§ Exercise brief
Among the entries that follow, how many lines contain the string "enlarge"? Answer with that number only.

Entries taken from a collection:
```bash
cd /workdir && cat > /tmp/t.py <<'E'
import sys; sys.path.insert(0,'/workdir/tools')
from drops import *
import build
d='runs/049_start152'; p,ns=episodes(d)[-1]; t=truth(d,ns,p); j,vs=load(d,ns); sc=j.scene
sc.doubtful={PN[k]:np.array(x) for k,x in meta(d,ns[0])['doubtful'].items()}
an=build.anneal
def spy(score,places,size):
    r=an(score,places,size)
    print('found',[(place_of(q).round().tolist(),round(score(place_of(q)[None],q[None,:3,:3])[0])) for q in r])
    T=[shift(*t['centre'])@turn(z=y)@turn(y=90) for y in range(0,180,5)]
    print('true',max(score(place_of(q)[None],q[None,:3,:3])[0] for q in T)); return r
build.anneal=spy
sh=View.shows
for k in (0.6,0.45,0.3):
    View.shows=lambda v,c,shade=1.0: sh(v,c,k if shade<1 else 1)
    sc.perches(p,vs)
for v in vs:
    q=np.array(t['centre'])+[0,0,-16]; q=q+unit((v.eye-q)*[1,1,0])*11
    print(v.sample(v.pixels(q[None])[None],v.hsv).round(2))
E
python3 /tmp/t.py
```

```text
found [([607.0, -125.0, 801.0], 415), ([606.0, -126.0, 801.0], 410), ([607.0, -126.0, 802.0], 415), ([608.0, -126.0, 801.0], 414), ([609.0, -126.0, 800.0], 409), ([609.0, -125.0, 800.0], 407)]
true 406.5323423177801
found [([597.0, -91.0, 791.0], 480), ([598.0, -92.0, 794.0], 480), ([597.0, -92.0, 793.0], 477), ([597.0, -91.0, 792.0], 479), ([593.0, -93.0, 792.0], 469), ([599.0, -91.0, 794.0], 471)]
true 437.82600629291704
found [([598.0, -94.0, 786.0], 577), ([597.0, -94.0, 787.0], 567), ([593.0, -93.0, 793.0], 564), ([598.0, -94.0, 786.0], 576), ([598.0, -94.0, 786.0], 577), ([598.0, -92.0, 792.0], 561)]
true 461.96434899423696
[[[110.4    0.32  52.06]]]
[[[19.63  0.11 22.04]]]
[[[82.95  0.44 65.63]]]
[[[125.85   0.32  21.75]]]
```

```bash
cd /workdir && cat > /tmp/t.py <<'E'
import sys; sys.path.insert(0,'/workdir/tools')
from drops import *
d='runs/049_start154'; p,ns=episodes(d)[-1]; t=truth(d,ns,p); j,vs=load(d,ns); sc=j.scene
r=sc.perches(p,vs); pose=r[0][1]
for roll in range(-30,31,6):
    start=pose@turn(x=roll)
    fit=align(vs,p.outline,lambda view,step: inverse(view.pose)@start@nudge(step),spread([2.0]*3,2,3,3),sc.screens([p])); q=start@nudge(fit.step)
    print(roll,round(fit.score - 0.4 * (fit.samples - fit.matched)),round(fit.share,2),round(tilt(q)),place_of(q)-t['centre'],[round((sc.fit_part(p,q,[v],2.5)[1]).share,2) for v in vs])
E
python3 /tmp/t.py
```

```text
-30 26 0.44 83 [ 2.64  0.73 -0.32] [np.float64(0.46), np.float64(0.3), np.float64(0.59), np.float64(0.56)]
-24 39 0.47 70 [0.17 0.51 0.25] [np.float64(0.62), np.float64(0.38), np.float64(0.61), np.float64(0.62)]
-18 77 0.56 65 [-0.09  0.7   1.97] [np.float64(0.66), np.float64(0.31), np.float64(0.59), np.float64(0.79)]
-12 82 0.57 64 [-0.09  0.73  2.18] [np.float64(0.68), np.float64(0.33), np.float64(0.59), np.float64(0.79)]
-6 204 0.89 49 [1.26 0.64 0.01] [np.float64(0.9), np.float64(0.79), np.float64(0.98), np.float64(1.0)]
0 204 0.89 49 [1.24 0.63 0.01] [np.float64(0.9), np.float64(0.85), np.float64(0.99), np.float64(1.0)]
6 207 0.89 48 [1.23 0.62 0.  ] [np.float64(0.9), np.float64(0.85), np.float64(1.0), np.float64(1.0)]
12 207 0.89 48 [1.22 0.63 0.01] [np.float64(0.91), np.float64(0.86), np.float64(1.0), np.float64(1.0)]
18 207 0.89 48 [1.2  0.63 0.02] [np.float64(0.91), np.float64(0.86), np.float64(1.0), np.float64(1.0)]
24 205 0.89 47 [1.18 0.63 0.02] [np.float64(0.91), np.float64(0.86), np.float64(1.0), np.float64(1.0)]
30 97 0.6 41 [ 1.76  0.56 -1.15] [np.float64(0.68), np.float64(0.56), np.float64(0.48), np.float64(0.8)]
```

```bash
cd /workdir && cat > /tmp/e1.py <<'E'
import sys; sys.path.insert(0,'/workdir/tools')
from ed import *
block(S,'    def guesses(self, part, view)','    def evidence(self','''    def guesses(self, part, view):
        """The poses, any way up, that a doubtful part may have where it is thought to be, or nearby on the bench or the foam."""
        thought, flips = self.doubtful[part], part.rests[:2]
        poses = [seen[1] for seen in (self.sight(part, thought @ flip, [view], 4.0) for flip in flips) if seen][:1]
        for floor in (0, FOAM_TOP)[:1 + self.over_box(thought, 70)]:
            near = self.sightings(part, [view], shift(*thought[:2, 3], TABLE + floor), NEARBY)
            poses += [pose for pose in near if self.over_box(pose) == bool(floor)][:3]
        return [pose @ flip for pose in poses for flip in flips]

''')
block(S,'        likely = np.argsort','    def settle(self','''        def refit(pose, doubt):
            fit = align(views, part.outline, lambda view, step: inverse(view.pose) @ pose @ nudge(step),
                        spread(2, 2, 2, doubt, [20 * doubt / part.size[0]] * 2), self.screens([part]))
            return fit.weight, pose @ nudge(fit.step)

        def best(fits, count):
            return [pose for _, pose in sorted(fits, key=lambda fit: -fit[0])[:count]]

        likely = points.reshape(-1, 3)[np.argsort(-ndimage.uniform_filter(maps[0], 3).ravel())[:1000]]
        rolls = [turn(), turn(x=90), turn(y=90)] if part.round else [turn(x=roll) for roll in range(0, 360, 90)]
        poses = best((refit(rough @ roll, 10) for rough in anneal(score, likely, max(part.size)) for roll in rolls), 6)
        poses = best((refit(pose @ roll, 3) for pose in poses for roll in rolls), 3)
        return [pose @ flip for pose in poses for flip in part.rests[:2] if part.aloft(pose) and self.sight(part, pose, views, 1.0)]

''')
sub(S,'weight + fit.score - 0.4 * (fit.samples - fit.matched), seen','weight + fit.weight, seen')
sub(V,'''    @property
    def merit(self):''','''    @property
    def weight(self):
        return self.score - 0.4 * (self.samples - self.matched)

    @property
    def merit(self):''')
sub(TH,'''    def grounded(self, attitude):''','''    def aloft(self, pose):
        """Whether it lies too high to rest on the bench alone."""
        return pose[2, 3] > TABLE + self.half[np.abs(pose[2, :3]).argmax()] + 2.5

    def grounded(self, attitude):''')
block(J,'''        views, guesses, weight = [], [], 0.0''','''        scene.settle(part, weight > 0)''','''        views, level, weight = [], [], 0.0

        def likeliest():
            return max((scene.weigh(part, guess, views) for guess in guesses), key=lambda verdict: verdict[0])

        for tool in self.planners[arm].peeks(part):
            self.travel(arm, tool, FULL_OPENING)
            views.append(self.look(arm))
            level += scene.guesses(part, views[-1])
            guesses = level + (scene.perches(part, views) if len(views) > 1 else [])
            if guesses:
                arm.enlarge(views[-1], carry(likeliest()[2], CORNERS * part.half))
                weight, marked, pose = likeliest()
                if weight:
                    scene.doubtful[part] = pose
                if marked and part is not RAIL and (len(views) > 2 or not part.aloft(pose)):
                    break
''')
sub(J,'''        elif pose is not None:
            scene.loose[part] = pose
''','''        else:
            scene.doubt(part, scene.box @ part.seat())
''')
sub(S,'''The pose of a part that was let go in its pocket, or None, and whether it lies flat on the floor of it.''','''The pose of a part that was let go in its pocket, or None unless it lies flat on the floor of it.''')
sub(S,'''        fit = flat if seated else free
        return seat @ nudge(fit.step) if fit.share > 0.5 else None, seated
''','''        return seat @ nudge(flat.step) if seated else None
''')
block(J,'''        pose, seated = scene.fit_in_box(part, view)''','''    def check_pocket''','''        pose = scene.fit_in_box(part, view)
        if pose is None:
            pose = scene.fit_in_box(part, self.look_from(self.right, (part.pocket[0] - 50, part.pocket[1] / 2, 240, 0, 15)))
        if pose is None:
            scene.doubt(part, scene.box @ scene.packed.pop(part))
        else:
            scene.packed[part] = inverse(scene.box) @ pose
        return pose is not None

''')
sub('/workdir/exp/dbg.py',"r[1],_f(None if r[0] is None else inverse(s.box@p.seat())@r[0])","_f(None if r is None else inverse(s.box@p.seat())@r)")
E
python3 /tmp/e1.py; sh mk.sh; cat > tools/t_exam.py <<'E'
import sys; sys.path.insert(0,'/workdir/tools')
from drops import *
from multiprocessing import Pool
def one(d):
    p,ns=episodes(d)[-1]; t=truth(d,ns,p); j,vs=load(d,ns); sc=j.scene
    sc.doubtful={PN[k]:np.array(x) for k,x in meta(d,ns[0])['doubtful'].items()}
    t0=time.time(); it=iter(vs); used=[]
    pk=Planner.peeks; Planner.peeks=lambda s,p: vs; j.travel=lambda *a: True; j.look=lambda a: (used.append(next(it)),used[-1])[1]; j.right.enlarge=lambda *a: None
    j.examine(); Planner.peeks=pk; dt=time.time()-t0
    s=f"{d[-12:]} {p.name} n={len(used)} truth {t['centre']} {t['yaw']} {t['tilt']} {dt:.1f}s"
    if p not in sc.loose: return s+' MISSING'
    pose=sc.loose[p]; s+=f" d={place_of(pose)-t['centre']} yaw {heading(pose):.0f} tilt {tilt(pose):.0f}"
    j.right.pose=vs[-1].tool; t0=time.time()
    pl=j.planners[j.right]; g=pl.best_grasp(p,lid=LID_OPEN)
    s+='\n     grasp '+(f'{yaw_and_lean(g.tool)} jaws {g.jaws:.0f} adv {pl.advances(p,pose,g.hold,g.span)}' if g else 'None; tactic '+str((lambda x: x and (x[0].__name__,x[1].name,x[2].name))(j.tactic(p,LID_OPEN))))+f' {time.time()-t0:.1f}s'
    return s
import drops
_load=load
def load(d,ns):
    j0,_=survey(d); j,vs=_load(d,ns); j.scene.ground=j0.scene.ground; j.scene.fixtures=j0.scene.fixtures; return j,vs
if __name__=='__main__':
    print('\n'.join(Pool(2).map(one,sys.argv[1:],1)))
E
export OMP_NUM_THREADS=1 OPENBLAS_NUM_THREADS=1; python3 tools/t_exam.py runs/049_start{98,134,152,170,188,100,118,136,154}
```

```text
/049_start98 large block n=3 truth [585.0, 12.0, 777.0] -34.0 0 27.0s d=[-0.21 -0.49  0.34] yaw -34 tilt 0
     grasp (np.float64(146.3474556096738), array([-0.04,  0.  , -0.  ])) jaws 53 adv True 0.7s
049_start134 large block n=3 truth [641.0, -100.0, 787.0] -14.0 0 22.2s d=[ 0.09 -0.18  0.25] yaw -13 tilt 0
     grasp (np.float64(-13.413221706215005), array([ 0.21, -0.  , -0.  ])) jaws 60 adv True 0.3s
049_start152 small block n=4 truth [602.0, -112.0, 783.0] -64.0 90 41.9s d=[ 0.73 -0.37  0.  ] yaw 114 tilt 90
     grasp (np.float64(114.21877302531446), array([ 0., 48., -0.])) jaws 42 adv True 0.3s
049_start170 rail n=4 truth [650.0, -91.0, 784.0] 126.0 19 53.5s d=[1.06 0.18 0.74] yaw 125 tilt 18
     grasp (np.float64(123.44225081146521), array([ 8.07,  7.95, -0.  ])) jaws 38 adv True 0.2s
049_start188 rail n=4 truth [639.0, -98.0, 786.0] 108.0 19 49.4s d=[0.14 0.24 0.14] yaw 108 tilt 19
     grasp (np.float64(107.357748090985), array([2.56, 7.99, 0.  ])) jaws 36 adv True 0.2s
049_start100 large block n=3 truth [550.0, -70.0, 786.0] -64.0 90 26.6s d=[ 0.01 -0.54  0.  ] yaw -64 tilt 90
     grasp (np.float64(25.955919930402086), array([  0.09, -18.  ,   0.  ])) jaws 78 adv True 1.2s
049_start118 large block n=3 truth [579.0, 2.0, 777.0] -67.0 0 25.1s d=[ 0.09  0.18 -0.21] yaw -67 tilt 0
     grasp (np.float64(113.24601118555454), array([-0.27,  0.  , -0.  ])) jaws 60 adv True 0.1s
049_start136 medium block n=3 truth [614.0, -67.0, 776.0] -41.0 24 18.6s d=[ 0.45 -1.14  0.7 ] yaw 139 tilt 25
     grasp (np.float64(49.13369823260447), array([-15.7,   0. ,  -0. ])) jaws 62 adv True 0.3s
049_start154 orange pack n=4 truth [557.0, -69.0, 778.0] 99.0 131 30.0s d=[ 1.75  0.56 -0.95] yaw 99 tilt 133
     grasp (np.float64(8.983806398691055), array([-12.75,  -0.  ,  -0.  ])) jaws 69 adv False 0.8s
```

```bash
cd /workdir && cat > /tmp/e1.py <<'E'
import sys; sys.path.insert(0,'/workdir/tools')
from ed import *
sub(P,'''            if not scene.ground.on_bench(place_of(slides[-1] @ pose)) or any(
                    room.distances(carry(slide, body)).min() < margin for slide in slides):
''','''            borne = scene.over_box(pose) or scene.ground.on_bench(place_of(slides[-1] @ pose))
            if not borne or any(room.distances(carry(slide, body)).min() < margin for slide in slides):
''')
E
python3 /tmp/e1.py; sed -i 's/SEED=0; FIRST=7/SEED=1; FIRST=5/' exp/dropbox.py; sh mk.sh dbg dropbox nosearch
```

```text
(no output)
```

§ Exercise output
2